Each choice comes with advantages and disadvantages. When making this decision, it’s important to understand the needs and core requirements of the position you’re hiring for, and know which type of employment arrangement will be a better fit for both your organization, and the candidate.

What full-time employees can offer

Depending on the type and responsibilities of the position you’re filling, hiring a new permanent employee can allow you to strengthen your organization and improve overall productivity and performance. Some of the advantages of full-time employees include:

  • Collaboration: Employees typically work from a central location, enabling your company to foster collaboration and connectivity among staff
  • Communication: Most full-time employees share similar work hours, which improves organizational communication
  • Long-term productivity: With a full-time employee, the company receives continuous output by dictating all or most of the employee’s assignments and work projects

When should you consider a contractor?

Independent contractors can benefit your organization in a variety of situations.
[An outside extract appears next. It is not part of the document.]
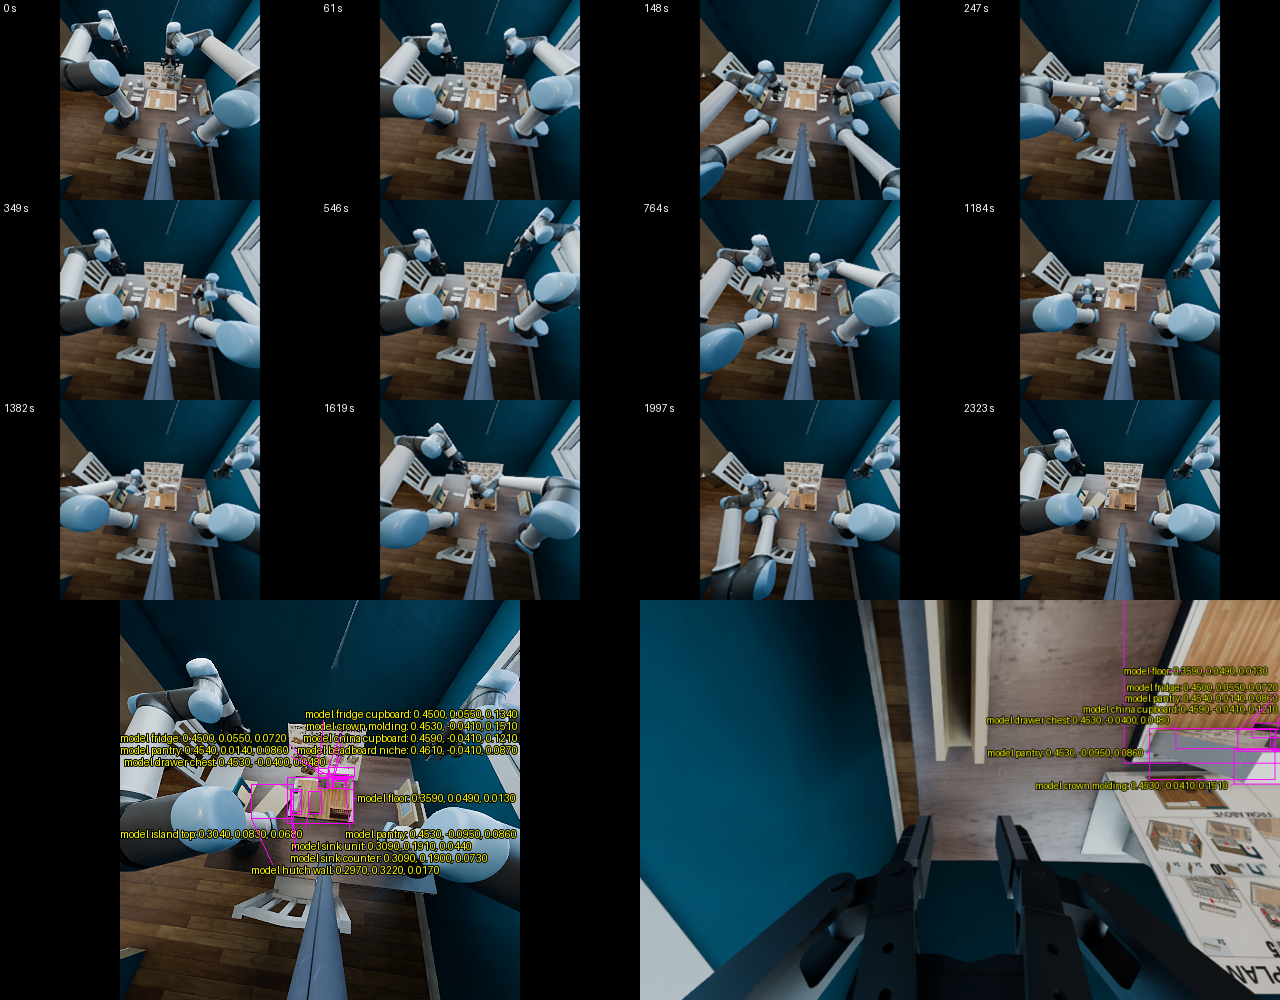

Hiring a contractor is typically a better choice when:

  • You’re hiring for a project with a set start and end date
  • Your company’s current employees can’t handle the entire project workload
  • The current project has tight deadlines for deliverables
  • You need temporary, specialized skills or expertise on a project basis, but not for day-to-day company operation

Hiring considerations for independent contractors

Before you begin searching for a contractor, confirm that you have the proper approval for hiring more staff. With project work that requires a contractor, determine your budget ahead of time, and include the target bill rate for the contractor in your calculations. Depending on the type of contractor you need, you may have to adjust your budget and the expectations of management prior to looking for talent.

Armada provides real-time, accurate snapshots of your local market conditions that will help you gauge supply and demand for specific IT employees, both permanent and contract. Accurate data on direct hire salaries and hourly rates can help you create an effective budget for your staffing needs. Contact us today to learn more.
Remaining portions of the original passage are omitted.